Artificial intelligence (AI) has been much in the news of late. The bankruptcy law firm of Baker & Hostetler recently hired an “AI lawyer” based on IBM’s Jeopardy!-winning Watson to tackle legal research, the messaging service Slack is training AI bots to be virtual office assistants, and Google’s DeepMind AI recently bested a human in Go, an ancient strategy game that many AI researchers thought would be beyond the reach of software mastery for years, if not decades.
The rapid advance of AI is also radically transforming the digital content economy, even if it’s not provoking apocalyptic hand-wringing from the likes of Elon Musk and Stephen Hawking.
From music, video and photography, artificial intelligence (specifically machine learning) is playing an increasingly critical role in learning about customer habits and serving them up content recommendations.

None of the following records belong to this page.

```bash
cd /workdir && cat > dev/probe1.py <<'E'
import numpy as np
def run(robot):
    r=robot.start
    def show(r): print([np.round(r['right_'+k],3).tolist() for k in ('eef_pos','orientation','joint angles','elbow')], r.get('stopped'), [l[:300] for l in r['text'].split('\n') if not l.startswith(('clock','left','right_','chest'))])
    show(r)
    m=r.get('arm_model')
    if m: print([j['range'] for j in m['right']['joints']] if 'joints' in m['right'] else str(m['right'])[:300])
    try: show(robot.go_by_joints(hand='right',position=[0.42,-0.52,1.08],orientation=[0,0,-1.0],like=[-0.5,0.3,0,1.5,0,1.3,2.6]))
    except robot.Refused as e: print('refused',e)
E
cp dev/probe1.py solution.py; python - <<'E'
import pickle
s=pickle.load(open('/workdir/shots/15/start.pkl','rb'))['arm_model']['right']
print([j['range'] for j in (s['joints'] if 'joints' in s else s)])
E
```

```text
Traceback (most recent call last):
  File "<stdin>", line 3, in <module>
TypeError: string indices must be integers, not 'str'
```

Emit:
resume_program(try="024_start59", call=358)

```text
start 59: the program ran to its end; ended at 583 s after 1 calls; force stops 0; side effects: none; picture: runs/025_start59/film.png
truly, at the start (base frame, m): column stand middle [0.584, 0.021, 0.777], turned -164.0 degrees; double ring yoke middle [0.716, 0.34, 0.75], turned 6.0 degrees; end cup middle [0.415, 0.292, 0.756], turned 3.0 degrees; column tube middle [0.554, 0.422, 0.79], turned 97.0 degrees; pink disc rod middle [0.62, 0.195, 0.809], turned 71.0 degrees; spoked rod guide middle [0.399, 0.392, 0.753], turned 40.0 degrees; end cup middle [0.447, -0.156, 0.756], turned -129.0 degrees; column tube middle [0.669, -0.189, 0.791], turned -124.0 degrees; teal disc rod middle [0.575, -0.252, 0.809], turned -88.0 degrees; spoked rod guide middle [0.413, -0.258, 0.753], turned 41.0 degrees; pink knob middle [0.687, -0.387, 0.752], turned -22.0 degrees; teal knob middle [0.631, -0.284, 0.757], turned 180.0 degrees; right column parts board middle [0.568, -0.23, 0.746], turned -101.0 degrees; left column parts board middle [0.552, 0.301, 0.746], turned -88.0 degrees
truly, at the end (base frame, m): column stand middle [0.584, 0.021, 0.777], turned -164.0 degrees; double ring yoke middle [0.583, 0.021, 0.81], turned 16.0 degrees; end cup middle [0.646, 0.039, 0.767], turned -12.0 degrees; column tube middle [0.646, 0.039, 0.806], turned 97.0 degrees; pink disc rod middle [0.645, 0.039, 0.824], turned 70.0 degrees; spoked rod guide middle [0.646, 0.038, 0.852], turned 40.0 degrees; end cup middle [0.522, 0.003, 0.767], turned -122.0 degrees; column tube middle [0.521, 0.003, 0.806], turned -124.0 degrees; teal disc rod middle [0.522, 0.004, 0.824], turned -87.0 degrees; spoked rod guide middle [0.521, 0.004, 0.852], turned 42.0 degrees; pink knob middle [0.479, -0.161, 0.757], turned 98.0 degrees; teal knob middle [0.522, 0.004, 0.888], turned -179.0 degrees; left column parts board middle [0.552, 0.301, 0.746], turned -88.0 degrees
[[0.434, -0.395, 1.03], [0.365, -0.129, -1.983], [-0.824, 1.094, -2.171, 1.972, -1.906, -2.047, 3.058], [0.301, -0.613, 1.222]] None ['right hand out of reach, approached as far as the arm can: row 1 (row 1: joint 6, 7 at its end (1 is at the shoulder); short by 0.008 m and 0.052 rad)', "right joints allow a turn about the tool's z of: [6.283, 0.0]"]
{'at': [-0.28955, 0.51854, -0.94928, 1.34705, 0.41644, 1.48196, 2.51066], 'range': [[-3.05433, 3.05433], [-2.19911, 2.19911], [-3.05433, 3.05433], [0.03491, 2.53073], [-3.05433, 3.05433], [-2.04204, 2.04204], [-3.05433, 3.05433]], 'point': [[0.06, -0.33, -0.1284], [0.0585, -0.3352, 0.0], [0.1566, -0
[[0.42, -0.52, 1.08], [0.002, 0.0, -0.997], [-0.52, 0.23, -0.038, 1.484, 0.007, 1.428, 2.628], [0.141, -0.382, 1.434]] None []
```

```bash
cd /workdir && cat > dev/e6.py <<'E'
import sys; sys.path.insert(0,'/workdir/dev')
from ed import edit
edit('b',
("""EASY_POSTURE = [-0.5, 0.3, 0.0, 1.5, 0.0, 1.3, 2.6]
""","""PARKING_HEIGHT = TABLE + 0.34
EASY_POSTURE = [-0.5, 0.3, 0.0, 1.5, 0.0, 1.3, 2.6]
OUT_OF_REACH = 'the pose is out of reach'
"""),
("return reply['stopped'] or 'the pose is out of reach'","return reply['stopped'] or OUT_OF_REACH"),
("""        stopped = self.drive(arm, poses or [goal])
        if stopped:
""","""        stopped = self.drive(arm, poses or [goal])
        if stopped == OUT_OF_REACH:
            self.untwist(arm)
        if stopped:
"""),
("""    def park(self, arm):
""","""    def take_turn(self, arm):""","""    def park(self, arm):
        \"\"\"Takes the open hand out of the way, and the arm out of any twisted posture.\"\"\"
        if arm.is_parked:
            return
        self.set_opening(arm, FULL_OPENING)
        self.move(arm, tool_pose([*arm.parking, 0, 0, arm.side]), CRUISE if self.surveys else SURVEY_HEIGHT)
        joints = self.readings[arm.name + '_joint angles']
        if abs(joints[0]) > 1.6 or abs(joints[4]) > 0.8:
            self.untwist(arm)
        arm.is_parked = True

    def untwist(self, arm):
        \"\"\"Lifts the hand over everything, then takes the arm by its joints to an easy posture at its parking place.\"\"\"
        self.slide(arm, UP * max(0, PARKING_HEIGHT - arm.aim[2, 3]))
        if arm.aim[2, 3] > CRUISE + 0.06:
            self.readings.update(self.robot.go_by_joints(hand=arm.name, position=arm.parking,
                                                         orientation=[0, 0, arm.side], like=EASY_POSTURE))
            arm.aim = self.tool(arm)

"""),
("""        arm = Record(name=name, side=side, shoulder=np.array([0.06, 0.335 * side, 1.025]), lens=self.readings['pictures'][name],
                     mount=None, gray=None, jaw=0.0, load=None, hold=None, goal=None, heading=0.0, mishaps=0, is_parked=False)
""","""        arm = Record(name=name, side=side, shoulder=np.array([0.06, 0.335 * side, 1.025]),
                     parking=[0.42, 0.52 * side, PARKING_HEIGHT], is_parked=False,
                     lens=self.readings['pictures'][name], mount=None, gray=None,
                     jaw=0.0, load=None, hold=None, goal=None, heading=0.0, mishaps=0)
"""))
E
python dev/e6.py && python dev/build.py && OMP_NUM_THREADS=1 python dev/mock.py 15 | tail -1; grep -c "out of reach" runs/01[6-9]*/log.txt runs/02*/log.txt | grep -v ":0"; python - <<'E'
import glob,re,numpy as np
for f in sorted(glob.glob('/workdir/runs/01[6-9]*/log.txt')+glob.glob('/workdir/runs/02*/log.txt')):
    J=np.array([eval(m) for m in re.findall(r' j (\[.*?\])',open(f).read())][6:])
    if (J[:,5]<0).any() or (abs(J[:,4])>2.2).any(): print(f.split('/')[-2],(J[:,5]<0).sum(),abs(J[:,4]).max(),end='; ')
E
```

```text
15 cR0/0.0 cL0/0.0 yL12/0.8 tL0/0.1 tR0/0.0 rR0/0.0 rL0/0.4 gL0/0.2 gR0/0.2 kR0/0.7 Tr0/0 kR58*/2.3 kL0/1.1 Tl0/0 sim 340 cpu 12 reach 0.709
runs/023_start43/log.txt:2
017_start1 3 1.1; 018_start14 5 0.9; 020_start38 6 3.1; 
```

Netflix famously pays people to watch its videos and tag them—a job that superficially sounds tantalizing until your realize you have to watch movies like The Human Centipede 2 through to the end. But Netflix also retains the services of machine learning/artificial intelligence to help it better understand what its millions of viewers might want to watch next. In fact, it once dangled (and then paid) a $1 million bounty to any software engineer, or team of engineers, who could improve its content recommendation software by just 10 percent.
As video services play host to ever larger libraries of content, retaining eyeballs is increasingly a matter of delivering (and anticipating) what consumers want to see. Given the size of the libraries in question, it’s a task no human can perform. This goes double for user-generated content sites like YouTube, Vimeo and, increasingly, Facebook, that play host to tens of millions of videos. Similarly, broadcasters are leveraging this technology to improve the personalization of their video-on-demand and OTT assets.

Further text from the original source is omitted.